James
E. Kloeppel, Physical Sciences Editor
217-244-1073; kloeppel@illinois.edu
9/27/2004
CHAMPAIGN,
Ill. — Researchers
at the University of Illinois at Urbana-Champaign have developed a technique
that uses surface chemistry to make tinier and more effective p-n junctions
in silicon-based semiconductors. The method could permit the semiconductor
industry to significantly extend the life of current ion-implantation
technology for making transistors, thereby avoiding the implementation
of difficult and costly alternatives.
To make faster silicon-based transistors, scientists much shrink the
active region in p-n junctions while increasing the concentration of
electrically active dopant. Currently about 25 nanometers thick, these
active regions must decrease to about 10 nanometers, or roughly 40 atoms
deep, for next-generation devices.
The conventional process, ion implantation, shoots dopant atoms into
a silicon wafer in much the same way that a shotgun sends pellets into
a target. To be useful, dopant atoms must lie close to the surface and
replace silicon atoms in the crystal structure. In the atomic-scale
chaos that accompanies implantation, however, many dopant atoms and
silicon atoms end up as interstitials – lodged awkwardly between
atoms in the crystal.
Ion implantation also creates defects that damage the crystal in a way
that degrades its electrical properties. Heating the wafer – a
process called annealing – heals some of the defects and allows
more dopant atoms to move into useful crystalline sites. But annealing
also has the nasty effect of further diffusing the dopant and deepening
the p-n junction.
“We developed a way of using surface chemistry to obtain shallower
active regions and enhanced dopant activation simultaneously,”

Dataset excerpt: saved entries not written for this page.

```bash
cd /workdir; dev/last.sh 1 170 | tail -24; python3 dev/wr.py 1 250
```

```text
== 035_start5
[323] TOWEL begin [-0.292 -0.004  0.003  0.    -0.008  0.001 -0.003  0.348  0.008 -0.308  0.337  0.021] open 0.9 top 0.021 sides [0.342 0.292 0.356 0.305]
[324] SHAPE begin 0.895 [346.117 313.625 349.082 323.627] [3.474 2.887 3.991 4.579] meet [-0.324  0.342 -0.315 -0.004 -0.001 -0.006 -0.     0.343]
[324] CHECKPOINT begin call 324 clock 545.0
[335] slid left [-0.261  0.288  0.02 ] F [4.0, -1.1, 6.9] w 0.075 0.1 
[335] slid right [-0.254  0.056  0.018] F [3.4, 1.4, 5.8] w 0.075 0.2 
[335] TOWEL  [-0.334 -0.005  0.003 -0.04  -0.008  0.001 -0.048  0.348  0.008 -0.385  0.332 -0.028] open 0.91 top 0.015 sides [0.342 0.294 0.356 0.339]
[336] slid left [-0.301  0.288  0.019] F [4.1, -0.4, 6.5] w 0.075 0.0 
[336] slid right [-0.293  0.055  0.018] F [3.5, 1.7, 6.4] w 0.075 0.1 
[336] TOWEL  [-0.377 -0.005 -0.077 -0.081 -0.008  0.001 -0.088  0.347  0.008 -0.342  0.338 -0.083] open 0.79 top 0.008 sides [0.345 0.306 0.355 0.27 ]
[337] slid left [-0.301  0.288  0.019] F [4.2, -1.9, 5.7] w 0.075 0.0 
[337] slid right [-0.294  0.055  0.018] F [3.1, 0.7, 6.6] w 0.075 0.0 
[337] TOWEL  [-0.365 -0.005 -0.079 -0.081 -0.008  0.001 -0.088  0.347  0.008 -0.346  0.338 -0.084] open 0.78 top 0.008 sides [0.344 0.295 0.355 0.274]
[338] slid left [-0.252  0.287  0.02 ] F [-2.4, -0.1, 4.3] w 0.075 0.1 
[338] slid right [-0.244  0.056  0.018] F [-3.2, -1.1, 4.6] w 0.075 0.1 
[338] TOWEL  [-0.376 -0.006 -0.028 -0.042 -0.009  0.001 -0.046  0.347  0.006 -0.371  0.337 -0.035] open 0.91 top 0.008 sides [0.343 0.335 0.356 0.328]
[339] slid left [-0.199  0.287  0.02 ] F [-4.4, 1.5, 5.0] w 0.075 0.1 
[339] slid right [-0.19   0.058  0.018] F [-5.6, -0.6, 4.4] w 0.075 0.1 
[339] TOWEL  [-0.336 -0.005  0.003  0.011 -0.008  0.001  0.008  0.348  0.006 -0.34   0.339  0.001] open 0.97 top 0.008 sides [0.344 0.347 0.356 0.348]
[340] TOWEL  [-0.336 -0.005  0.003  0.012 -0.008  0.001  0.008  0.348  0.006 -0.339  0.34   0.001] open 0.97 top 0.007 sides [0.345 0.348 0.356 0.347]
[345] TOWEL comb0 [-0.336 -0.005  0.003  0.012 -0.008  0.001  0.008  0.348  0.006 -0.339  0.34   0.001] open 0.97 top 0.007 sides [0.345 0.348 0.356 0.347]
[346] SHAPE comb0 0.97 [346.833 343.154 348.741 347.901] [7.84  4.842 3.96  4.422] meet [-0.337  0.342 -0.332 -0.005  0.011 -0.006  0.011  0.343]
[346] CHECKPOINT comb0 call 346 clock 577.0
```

said Edmund Seebauer, a professor of chemical and biomolecular engineering
at Illinois. “By modifying the ability of the silicon surface
to absorb atoms from the substrate, our technique can control and correct
the defects induced during implantation.”
Inside the active region, atoms sitting on lattice sites have bonds
to four neighbors, which saturates the bonding capacity of the silicon
atoms. Atoms sitting on the surface have fewer neighbors, leading to
unused, or “dangling” bonds. Atoms of a gas such as hydrogen,
oxygen or nitrogen can saturate the dangling bonds.
“These dangling bonds can also react with interstitial atoms,
and remove them from the crystal,” Seebauer said. “The process
selectively pulls silicon interstitials to the surface, while leaving
active dopant atoms in place. The preferential removal of silicon interstitials
is exactly what is needed to both suppress dopant diffusion and increase
dopant activation.”
Seebauer and his colleagues – chemical and biomolecular engineering
professor Richard Braatz and graduate research assistants Kapil Dev
and Charlotte Kwok – use ammonia and other nitrogen-containing
gases to saturate some of the dangling bonds and control the ability
of the surface to remove interstitials.
“The amount of surface nitrogen compound formed, and therefore
the number of dangling bonds that become saturated, can be varied by
changing the type of gas and the degree of exposure,” Seebauer
said. “As an added benefit, nitrogen compounds are also quite
compatible with conventional chip manufacturing processes.”
Through computer simulations and experimental verification, the researchers
have shown that “defect engineering” by means of surface
chemistry can extend the life of current ion-implantation technology
and create smaller, faster electronic devices. Seebauer will present
the team’s latest findings at the 51st International Symposium
of the AVS Science and Technology Society, to be held Nov. 14-19 in
Anaheim, Calif.
Funding was provided by International SEMATECH and the National Science
Foundation. The researchers have applied for a patent.